May 12 - Bronze and Hot Water

  • Explored Hot Lakes Springs
  • Toad Miles Today:  2
  • Total Toad Miles Spring12:  1,284
  • Tonight's camp: Eagles Hot Lake RV Park near La Grande, OR. elevation: 2,700 ft.
  • Weather: morning low 37f.  afternoon high 70f; Warm sunny day
  • Notables: 1.) Found far more than I expected at Hot Lake Springs. 2.) Met sculptor David Manuel and learned about the process of creating cast bronze art. 3.) Amazed at the extensive collection of historic artifacts in the History Center.
  • Link to photo album for today

Eagles Hot Lake RV Park got it's name from a large historic facility just up the road called Hot Lake Springs. There, a natural spring spews some 30 gallons of 208f degree hot mineral-laden water out of mother Earth every second... making it one of the largest/hottest hot springs known.

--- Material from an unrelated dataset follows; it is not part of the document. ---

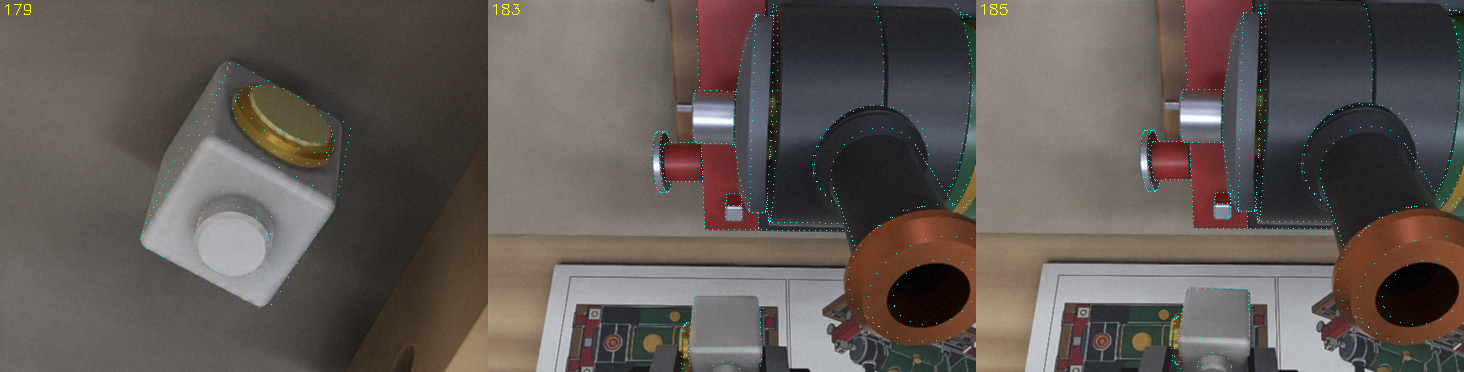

In 1812, early explorers traveling through the valley on their way to the mouth of the Columbia River (present-day Astoria), found and recorded the existence of the springs. Shortly after, a crude early trading post was set up at the site making Hot Lakes one of the oldest established towns in Oregon. Later, as westward migration really caught hold in the 1840s and 1850s, the Oregon Trail came right through Hot Lake Springs (and right through what's now our RV Park). After months on the hot dusty trail, and now being so close to their destination, the chance to rest and soak in hot water for a while must have been a welcomed break. Some called this area "the promised land".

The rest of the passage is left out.